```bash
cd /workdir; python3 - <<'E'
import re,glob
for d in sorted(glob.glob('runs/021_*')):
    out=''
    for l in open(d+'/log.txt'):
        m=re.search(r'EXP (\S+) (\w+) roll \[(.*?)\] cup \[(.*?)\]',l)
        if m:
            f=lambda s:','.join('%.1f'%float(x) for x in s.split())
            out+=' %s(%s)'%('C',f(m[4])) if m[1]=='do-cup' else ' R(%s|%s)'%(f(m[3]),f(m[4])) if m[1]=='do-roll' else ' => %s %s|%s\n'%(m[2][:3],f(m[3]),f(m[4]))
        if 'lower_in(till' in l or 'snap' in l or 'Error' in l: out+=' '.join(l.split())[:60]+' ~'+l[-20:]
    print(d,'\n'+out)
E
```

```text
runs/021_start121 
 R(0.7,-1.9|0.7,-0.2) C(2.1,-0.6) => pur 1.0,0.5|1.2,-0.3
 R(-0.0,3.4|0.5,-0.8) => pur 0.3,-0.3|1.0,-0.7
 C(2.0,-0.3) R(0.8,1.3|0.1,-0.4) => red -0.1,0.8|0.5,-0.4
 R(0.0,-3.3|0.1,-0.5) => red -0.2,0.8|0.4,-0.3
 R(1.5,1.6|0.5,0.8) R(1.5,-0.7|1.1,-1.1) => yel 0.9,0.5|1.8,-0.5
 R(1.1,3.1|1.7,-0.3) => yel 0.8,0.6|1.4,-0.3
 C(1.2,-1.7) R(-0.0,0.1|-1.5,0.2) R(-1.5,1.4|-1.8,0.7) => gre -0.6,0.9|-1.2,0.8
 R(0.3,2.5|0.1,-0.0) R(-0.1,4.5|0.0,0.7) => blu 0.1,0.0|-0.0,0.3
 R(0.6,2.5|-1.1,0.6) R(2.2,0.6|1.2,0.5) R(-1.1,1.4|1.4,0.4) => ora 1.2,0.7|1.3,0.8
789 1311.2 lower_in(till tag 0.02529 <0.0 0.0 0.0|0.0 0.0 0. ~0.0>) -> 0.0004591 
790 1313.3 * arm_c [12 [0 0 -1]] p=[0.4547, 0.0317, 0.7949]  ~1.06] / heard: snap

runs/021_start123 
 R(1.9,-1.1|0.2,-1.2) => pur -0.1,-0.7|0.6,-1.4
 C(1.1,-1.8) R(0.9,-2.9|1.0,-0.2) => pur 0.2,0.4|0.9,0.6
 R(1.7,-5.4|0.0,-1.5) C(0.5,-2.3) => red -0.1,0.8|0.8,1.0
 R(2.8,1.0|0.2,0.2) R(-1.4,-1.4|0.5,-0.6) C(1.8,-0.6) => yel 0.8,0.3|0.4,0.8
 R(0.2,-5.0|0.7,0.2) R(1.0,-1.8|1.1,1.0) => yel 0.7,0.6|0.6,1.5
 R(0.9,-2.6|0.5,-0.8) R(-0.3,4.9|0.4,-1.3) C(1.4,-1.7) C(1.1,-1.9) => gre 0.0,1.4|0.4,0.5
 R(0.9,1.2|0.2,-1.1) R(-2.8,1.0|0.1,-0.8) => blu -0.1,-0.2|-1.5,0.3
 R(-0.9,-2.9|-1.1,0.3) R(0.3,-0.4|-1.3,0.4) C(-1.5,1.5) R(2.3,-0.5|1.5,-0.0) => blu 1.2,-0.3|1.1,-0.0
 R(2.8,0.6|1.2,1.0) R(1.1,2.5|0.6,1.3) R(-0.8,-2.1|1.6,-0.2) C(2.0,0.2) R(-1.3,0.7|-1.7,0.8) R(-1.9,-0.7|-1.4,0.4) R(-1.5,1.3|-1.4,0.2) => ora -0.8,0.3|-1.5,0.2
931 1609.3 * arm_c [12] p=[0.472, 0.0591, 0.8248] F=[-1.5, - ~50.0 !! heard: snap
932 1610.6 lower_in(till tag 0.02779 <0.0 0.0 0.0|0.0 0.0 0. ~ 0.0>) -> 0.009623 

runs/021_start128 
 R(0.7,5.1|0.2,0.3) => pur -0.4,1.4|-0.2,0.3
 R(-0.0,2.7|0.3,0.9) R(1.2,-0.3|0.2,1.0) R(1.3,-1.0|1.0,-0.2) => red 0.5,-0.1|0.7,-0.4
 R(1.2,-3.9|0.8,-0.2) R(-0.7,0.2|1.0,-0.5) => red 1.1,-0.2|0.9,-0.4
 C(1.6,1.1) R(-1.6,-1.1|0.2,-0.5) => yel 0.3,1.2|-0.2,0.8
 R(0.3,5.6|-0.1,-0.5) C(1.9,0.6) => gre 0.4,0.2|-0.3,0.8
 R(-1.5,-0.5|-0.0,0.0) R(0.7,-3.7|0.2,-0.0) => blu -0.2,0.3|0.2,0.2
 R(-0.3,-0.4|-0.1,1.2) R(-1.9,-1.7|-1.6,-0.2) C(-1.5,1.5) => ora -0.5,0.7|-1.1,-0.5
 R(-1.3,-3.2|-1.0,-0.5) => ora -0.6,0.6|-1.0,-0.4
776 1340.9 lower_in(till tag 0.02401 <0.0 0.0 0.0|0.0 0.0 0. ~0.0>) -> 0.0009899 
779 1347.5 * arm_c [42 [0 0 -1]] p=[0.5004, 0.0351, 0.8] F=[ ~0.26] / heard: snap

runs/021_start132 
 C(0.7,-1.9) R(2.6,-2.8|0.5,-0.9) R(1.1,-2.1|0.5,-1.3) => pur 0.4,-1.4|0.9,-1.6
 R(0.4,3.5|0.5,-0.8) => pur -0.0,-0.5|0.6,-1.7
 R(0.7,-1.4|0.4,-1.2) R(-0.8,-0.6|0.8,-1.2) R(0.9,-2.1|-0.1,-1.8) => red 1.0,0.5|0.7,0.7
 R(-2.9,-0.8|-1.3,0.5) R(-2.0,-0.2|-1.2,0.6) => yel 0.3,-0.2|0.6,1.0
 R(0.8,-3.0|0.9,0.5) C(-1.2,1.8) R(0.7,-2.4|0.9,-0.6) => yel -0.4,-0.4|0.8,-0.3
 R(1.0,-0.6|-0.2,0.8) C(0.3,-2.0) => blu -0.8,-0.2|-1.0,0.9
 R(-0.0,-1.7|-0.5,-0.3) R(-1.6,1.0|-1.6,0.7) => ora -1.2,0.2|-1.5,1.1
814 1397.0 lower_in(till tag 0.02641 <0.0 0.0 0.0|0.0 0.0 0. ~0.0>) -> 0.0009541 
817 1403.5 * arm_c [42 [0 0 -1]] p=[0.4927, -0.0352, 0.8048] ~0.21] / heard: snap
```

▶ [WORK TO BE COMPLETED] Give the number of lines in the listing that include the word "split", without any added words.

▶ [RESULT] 2